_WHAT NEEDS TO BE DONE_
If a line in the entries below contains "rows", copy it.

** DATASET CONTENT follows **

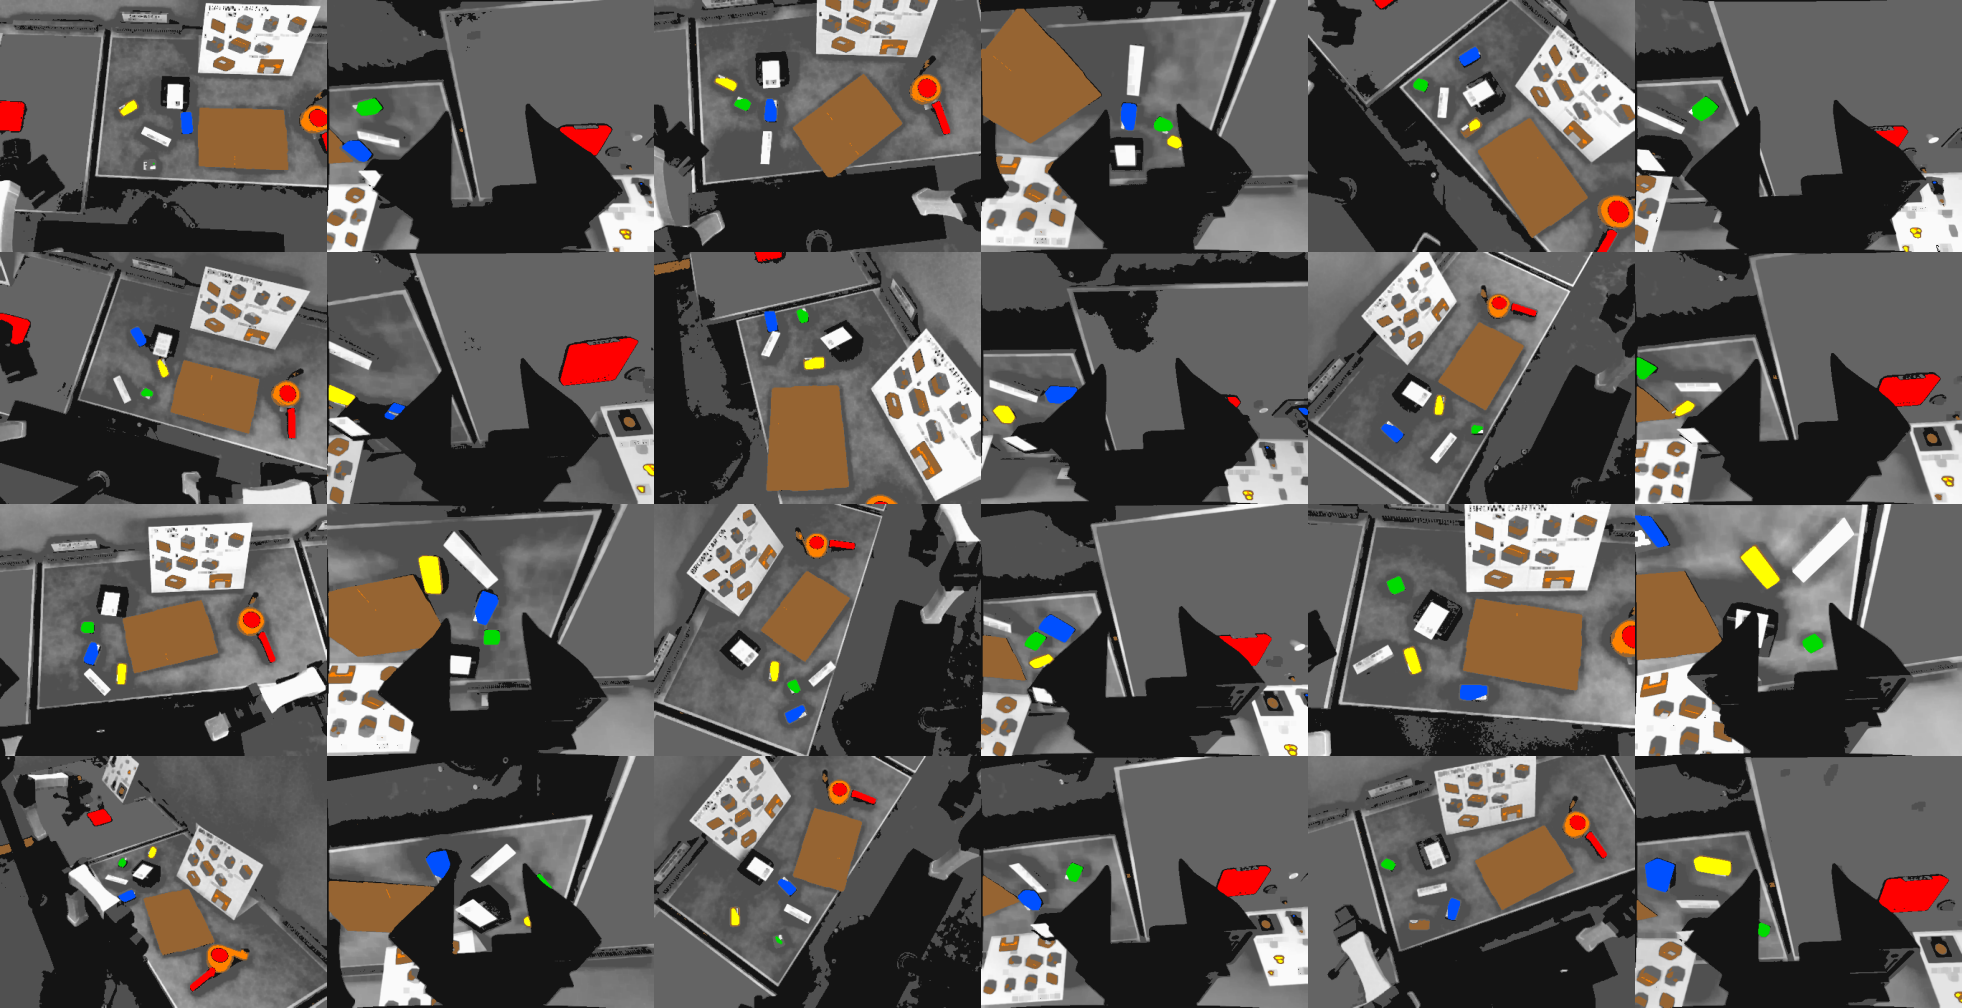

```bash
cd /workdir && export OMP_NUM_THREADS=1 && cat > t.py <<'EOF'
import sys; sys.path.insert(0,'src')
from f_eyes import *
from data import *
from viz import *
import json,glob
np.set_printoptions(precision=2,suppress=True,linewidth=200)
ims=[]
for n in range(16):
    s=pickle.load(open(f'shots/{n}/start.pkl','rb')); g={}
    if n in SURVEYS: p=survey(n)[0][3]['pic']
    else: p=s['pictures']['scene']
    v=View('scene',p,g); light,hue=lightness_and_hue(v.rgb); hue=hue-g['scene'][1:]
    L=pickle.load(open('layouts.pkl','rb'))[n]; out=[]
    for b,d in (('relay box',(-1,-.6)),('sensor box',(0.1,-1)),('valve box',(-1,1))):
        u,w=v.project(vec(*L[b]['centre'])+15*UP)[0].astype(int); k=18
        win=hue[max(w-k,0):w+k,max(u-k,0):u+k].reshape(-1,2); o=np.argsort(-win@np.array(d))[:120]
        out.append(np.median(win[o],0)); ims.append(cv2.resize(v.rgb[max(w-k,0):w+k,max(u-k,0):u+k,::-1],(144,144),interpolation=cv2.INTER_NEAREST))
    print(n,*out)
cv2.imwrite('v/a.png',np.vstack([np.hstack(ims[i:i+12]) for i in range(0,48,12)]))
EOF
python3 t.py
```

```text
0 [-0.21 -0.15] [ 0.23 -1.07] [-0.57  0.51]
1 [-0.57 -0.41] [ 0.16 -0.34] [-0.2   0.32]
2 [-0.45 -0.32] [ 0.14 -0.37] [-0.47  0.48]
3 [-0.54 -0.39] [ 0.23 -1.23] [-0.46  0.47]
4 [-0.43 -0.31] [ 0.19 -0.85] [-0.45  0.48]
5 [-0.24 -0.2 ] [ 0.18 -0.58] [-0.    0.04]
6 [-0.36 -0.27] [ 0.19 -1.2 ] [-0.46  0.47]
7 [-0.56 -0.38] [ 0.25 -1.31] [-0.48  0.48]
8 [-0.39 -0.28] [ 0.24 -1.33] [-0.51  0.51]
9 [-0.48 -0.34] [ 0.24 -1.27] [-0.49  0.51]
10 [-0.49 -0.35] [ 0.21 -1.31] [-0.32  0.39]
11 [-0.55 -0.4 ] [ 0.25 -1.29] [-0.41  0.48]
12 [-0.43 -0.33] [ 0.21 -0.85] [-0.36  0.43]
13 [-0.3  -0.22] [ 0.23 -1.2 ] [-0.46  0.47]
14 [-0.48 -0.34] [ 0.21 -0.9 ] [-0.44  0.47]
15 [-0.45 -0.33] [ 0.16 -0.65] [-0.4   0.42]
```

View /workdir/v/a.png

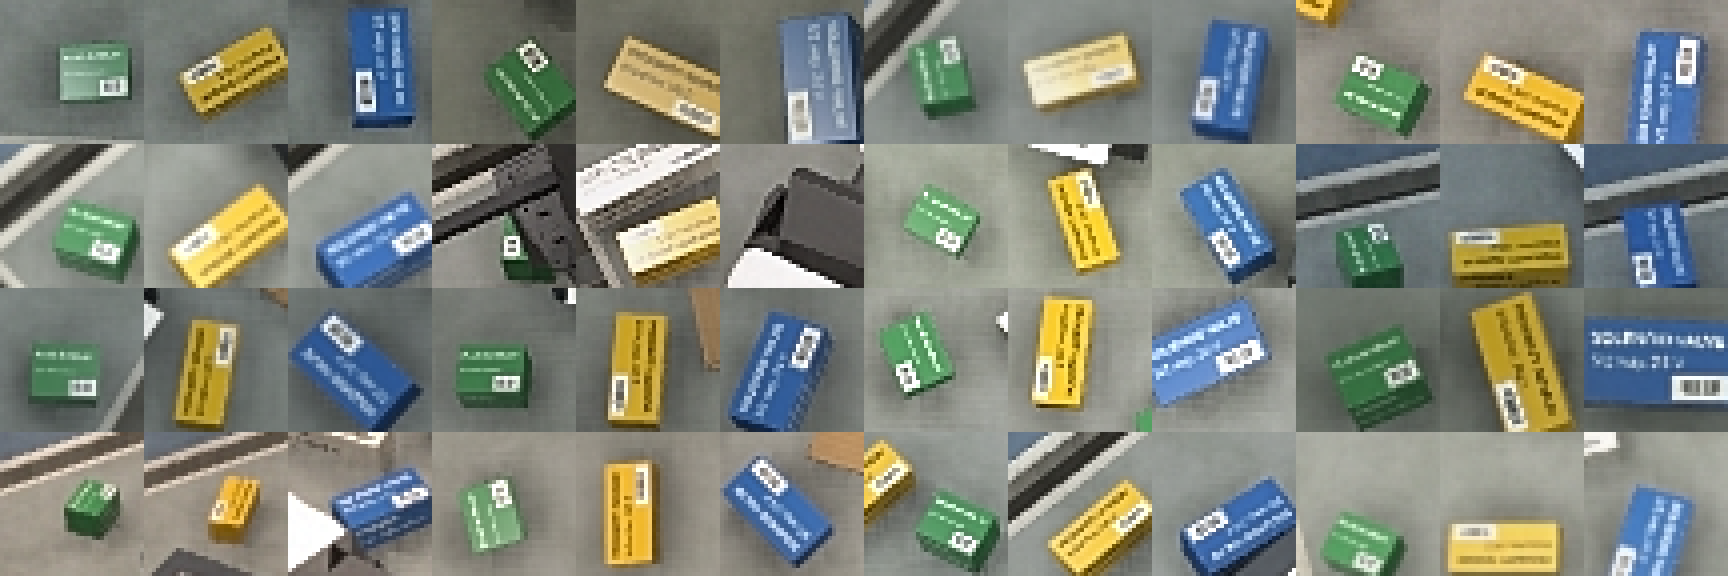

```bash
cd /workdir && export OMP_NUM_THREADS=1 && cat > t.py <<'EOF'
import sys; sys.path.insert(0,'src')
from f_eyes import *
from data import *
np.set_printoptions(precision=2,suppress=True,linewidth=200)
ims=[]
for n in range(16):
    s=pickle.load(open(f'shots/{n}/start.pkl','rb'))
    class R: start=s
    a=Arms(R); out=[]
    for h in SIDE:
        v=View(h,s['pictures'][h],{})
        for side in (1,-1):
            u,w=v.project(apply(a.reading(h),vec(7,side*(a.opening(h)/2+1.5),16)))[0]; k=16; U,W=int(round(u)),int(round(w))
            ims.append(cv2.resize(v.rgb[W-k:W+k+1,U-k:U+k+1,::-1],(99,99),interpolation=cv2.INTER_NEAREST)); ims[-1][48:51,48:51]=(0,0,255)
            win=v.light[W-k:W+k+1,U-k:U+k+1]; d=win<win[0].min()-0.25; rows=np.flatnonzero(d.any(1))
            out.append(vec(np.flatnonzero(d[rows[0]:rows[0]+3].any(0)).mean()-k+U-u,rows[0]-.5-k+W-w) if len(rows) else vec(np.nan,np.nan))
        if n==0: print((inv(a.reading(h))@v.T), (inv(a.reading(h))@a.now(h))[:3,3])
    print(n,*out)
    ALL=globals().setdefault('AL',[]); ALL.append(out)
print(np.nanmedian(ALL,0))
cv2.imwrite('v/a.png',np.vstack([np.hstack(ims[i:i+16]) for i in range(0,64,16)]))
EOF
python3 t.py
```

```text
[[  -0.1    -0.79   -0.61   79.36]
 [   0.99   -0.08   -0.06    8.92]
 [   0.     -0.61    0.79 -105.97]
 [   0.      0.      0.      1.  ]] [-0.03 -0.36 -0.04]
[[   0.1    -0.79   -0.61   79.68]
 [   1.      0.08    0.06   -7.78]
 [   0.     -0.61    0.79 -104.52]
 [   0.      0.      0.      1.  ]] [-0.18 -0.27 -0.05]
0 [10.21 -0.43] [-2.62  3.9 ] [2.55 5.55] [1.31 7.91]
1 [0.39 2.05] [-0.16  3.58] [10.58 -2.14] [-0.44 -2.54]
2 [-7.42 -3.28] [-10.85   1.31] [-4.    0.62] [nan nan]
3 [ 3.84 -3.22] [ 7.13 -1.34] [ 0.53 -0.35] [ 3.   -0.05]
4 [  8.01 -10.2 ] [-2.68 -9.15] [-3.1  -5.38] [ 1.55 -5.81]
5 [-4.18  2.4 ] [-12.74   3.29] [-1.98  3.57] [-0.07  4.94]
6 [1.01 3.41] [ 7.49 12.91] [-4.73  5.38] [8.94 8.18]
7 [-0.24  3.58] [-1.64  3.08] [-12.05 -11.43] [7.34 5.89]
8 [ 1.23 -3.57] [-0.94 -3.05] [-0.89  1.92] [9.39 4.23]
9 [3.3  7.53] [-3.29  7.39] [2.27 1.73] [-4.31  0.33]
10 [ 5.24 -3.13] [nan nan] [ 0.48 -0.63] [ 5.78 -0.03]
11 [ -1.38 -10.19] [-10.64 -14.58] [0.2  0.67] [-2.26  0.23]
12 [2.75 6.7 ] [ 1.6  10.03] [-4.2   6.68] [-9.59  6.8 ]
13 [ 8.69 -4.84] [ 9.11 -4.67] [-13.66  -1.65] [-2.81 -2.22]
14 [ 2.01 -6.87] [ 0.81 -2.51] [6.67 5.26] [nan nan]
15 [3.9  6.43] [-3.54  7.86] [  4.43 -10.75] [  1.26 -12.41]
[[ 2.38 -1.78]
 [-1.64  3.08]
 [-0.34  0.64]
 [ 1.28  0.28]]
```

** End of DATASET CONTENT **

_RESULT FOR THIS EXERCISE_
            win=v.light[W-k:W+k+1,U-k:U+k+1]; d=win<win[0].min()-0.25; rows=np.flatnonzero(d.any(1))
            out.append(vec(np.flatnonzero(d[rows[0]:rows[0]+3].any(0)).mean()-k+U-u,rows[0]-.5-k+W-w) if len(rows) else vec(np.nan,np.nan))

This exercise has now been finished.